Rigueur budgétaire à marche forcée

L’accord franco-allemand ne s’attaque pas aux racines de la crise. La finance est épargnée.

Thierry Brun  • 8 décembre 2011 abonné·es

Après le feu vert du Parlement européen à la réforme de la zone euro en septembre, Nicolas Sarkozy et la chancelière allemande, Angela Merkel, ont conclu un accord de révision du traité de l’Union européenne dont l’objectif est d’inscrire les politiques d’austérité dans les constitutions des États membres de l’UE. Le couple franco-allemand veut ainsi imposer, « à marche forcée pour rétablir la confiance », comme l’a indiqué Nicolas Sarkozy, une mise sous tutelle des pays de la zone euro : le nouveau traité devrait entrer en vigueur dès le mois de mars, avant les élections présidentielle et législatives en France.
Les contours de la nouvelle gouvernance économique de la zone euro ne concernent pas la Banque centrale européenne (BCE). Celle-ci ne sera pas autorisée à émettre des obligations européennes et à racheter la dette à bas taux sur les marchés pour désamorcer la spéculation sur la dette des États membres. Seul un mécanisme européen de stabilité (MES), successeur du Fonds européen de stabilité financière (FESF), qui sera créé dès 2012, pourra débloquer des fonds pour les États en difficulté.

Il s’agit donc d’une conception très libérale, reposant sur le renforcement du Pacte européen de stabilité, qui est l’instrument de coordination des politiques budgétaires nationales. Le nouveau dispositif viendra compléter les six directives européennes du « paquet gouvernance économique », qui visent à interdire les déficits publics excessifs. « L’Europe se prive définitivement de politique budgétaire parce que les États membres ne pourront plus disposer de leur budget à leur guise. L’absence d’euro-obligations ne permettra pas de financer le budget communautaire. Et l’Europe s’ampute d’une partie de la politique monétaire en refusant à la BCE de monétiser les dettes publiques. On s’en remet à l’ordre spontané du marché pour régler les crises. Ce n’est rien d’autre que le respect de l’ordolibéralisme [^2] de la droite allemande », réagit l’économiste et député européen socialiste Liêm Hoang-Ngoc.

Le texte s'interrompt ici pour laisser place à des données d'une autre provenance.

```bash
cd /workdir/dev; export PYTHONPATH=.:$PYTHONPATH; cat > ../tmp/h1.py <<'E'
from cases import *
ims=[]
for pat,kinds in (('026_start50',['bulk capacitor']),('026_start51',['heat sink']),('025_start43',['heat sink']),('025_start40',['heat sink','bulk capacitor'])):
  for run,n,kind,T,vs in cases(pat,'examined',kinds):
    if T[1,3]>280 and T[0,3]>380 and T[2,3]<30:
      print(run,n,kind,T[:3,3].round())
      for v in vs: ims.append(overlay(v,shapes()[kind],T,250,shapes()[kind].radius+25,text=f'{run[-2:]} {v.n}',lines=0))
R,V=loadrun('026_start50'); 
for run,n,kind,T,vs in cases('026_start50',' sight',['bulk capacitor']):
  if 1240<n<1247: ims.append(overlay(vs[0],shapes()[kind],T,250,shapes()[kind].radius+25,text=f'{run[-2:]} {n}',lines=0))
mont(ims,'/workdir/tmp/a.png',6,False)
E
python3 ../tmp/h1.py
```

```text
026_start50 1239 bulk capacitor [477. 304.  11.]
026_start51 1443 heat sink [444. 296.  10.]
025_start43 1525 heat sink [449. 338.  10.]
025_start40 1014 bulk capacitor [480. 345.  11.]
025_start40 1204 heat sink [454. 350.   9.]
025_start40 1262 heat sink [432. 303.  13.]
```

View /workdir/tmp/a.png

Les 17 pays membres de la zone euro, auxquels pourront se joindre des États volontaires parmi les Vingt-Sept, feront l’objet de « sanctions automatiques » en cas de déficit public annuel dépassant les 3 % du produit intérieur brut, critère qui a été établi lors du traité de Maastricht en 1992. Les deux premières économies européennes veulent aussi instaurer une « règle d’or [de retour à l’équilibre budgétaire] renforcée et harmonisée au niveau européen » . Les Dix-Sept devront également se doter d’une disposition constitutionnelle de retour à l’équilibre, vœu déjà formulé par le couple Merkel-Sarkozy le 16 août. La Cour de justice européenne devra vérifier la « conformité » des règles d’or avec l’engagement de retour à l’équilibre budgétaire. Le gouvernement français a cependant provisoirement renoncé à modifier la Constitution pour y ajouter la règle d’or, le Congrès (Assemblée nationale et Sénat) ne disposant pas de la majorité des trois cinquièmes requise.

Pour verrouiller la discipline budgétaire des États membres, Paris et Berlin exigent qu’une réunion des chefs d’État et de gouvernement, constituant le gouvernement économique de la zone euro, se tienne « tous les mois, tant que la crise durera » .

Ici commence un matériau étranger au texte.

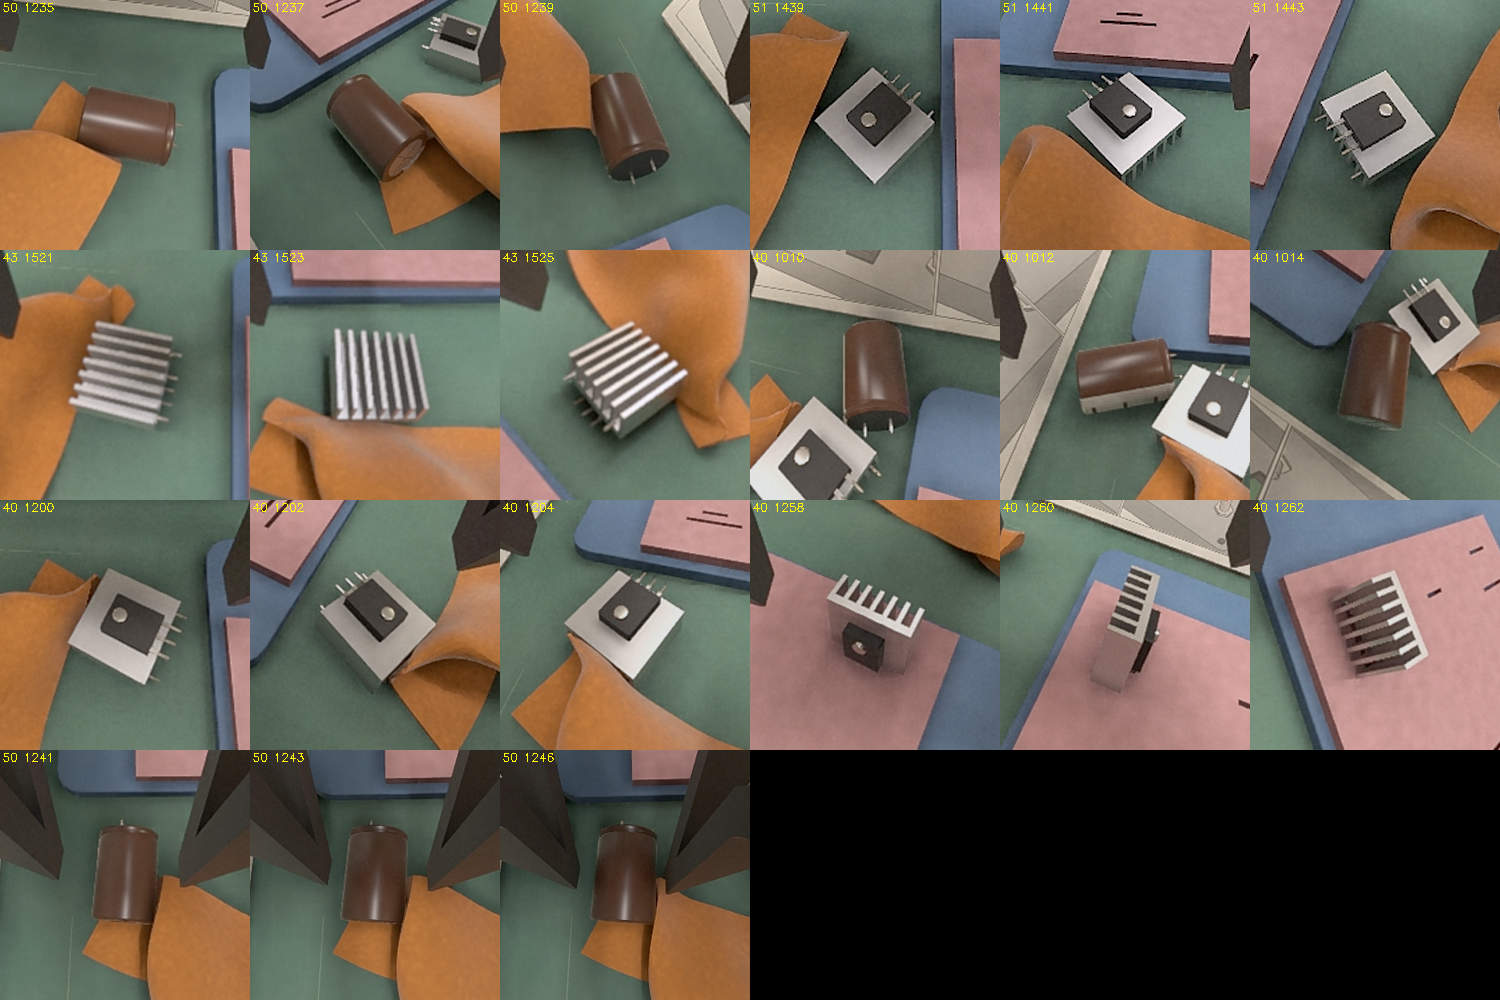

De leur côté, les marchés financiers pourront défier en toute tranquillité les États membres sur leur capacité à honorer leurs dettes souveraines. Standard & Poor’s vient de donner le ton en plaçant 15 pays de la zone euro, dont l’Allemagne et la France, sous surveillance, « avec perspective négative ». De quoi faire grimper les taux d’intérêt sur les marchés !

[^2]: Courant libéral apparu en Allemagne dans les années 1930.